Mainline vessel operators see ICTT as transhipment hub

V. Sajeev Kumar Updated - November 03, 2011 at 09:08 PM.

vallarpadam

Enquiries have started pouring in from leading mainline shipping operators in the sub-continent to use the Vallarpadam terminal as their transhipment hub to cater to the large transhipment requirement from various domestic ports on the east and west coast.

The decision of the Kochi Port authorities to continue with the marine concessions to mainliners equivalent to Colombo Port for one more year and the modern facility at the ICTT with good hinterland connectivity by road and rail has inspired the vessel operators take a favourable decision in this regard.

The leading mainline operators that had evinced interest to utilise the ICTT facility included Mediterranean Shipping Group, Mitsui OSK Lines, Maersk, NEMO service etc.

However, the existing restrictions for foreign vessels to connect Indian ports with transhipment cargo are seen as a hindrance by vessel operators to use the potential in Kochi Port. Highly placed sources in the port told Business Line these vessel operators could not take a sudden decision to shift its base from Colombo to Kochi on account of the Cabotage restrictions in Indian ports. If the law is relaxed, they may slowly skip Colombo and will opt Kochi for transhipment purpose, the sources said adding, at present 70 per cent of the Indian cargo is transhipped through Colombo port.

Cabotage law

By relaxing the Cabotage Law, the sources pointed out that the throughput and number of vessel calling at ICTT will go up. Besides, the Kochi Port will get all the additional revenue in respect of marine charges paid by the ships and one third of the handling costs from DP World as royalty.

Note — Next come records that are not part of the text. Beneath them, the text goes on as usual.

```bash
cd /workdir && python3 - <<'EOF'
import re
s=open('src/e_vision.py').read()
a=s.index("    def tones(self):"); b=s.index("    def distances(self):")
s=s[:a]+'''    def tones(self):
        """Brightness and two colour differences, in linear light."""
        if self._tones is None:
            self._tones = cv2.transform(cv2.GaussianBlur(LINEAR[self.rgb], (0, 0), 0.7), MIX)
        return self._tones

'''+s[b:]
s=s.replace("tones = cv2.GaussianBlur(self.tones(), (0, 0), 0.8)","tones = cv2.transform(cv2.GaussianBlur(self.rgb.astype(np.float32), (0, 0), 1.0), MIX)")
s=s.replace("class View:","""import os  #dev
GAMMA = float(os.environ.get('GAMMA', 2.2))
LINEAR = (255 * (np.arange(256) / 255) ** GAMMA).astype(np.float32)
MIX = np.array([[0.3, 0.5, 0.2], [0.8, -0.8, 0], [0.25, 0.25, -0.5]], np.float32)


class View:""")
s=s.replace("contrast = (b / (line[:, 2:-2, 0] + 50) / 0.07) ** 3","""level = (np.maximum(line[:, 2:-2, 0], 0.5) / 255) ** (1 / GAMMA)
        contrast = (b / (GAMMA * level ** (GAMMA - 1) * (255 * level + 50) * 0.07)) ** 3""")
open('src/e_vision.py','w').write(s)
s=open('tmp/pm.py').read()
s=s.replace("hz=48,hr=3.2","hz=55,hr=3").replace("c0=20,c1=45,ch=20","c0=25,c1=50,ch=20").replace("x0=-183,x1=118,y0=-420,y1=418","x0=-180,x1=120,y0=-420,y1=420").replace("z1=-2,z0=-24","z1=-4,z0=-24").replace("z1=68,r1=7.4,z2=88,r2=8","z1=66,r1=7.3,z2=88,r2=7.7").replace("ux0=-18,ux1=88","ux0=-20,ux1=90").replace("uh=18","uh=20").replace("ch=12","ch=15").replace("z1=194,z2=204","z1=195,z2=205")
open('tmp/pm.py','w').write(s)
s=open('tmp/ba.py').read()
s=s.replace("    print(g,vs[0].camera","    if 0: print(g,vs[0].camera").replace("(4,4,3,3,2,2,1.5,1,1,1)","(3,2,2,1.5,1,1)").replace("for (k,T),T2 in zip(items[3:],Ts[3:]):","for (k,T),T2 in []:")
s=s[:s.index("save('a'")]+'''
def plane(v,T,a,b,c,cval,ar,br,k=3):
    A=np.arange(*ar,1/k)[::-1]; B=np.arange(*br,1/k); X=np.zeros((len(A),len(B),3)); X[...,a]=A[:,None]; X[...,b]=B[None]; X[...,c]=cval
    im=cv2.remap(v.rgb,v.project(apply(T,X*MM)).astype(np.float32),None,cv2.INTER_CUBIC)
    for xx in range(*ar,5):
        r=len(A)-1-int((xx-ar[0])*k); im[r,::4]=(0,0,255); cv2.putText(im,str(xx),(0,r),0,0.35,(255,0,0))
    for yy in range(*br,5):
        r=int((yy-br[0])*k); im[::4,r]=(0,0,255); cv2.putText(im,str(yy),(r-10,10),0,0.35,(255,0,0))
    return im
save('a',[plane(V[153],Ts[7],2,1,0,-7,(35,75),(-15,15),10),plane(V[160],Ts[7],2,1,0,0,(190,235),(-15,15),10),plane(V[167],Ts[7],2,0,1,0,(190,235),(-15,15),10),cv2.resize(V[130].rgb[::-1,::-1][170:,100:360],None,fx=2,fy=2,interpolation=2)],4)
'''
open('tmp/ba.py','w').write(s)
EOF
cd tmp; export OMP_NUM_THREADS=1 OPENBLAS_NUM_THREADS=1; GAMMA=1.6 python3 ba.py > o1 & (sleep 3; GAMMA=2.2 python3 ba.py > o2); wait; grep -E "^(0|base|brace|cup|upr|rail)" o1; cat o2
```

At a time when the Kochi Port is struggling financially, the relaxation of Cabotage Law in respect of Exim cargo will be of great benefit to them.

Financial crisis

It is pointed out that the Kochi port is in a serious financial crisis and the net loss is likely to touch Rs262crore by March 2012 compared to the loss of Rs86crore reported last year. The loss this year is mainly due to the increase in the cost of capital dredging to achieve a depth of 14.5 metres. The port had to spend an additional Rs166crore for capital dredging when the depth was enhanced to 14.5 metres from 12.5 metre. The request of the port for a grant of Rs400crore from the Government to meet the dredging expenses for a period of three years in line with the grant provided to Kolkatta Port was turned down by the Government.

With congestion and other issues at various south Indian ports, enquiries for transshipment through Kochi are on the rise. The sources pointed out that some of the leading companies dealing in garments, electronic goods, granites, gherkins etc in neighboring ports have already started using ICTT for exports.

The terminal had recently handled a record of 20 ICD trains in October from Mangalore to cater to the trade in the hinterland.

The ICTT had handled approximately 33,000 teus per month as on today, an increase of 32 per cent over last year when the DP World operated the RGCT in Willingdon Island.

Though the Government had promised to relax the Cabotage Law at the earliest, nothing had materialised so far. The trade is not seeking any relaxation in Cabotage Law to cater to the domestic cargo but for pure Exim cargo, which is currently handled at Colombo, the sources added.